Te levantaste temprano para ir a trabajar. “Otro día más”, pensaste, mientras te mirabas en el espejo del ropero. Te diste vuelta y sentiste ese vacío inexplicable al mirar la cama apenas desarreglada. No era la primera vez que te pasaba, pero, esta vez, sentiste un poco de placer. “Las cosas no suceden porque sí”, dijiste en voz baja.
Hacía más de un mes que Carlos había pegado el portazo. Cada tanto resonaba en tu cabeza sus palabras de despedida. “No te aguanto más”.
Te despabilaste y fuiste al baño con cara de apurada. La última vez que llegaste tarde al trabajo, tu jefe, o sea Carlos, te dijo “Dora, esta es última vez, ¿ok?”.
Abriste la ducha y nada. Ni una gota. Inundaste el baño de puteadas. Tragaste saliva buscando una explicación mirando al techo. Cerraste los ojos y negaste con la cabeza. “Esto a mí no me está pasando”, murmuraste.
Permaneciste con los ojos cerrados un buen rato.
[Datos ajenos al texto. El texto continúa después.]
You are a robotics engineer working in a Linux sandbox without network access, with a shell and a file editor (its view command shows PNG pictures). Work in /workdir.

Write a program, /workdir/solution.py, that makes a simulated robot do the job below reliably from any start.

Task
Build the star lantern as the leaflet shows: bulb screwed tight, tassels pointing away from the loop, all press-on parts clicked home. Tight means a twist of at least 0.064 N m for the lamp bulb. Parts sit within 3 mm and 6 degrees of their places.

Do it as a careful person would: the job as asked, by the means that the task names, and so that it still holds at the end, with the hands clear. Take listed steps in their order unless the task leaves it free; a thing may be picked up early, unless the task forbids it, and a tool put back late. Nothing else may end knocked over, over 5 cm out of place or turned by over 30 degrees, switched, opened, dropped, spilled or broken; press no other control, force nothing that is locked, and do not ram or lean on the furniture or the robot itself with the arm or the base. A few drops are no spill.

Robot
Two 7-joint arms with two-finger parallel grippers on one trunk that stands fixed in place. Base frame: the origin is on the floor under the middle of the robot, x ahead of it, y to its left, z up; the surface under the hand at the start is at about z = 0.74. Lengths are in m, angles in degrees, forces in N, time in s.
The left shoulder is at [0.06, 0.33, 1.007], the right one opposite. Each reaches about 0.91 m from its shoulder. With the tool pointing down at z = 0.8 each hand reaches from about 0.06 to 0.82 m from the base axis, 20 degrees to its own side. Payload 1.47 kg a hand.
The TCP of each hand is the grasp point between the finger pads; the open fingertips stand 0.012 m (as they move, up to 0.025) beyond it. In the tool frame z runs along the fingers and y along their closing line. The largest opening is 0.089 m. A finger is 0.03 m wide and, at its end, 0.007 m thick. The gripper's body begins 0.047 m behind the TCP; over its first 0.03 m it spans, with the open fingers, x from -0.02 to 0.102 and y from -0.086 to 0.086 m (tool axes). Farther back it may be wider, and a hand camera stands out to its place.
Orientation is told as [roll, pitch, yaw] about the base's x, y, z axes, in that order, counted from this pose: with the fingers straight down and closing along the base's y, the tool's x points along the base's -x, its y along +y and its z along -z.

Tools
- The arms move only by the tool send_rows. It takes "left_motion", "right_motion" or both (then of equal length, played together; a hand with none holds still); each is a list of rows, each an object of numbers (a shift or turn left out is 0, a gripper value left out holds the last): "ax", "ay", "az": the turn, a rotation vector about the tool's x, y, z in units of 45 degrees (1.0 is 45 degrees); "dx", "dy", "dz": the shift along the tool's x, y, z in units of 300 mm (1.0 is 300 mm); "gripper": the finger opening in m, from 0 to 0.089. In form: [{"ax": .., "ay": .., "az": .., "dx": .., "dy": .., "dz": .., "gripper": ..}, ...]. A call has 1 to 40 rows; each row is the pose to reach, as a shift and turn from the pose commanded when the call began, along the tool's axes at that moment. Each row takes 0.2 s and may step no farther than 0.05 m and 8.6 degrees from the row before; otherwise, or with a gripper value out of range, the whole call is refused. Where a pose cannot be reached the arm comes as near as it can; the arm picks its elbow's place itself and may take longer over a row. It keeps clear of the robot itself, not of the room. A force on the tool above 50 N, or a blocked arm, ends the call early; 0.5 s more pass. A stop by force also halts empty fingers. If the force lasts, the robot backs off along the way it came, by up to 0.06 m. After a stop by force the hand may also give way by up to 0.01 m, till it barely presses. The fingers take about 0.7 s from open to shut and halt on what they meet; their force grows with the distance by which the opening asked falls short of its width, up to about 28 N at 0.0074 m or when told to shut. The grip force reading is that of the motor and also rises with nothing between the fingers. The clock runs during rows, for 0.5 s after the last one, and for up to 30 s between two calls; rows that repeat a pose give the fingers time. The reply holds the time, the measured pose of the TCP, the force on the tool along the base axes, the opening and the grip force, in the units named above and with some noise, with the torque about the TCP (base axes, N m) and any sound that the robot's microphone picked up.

Algo pasó por tu cabeza, te quedaste en silencio unos segundos, y luego, en lugar de vestirte y salir para el trabajo, tomaste aire con la boca bien abierta y te acordaste de Lalo.
Agarraste el celular de la mesita de luz y lo llamaste, su voz siempre te cautivó, “me agarró justo Doña, me iba para otro lado, ahora me hago una escapada para allá, menos mal que tenía prendido el celu”, te comentó.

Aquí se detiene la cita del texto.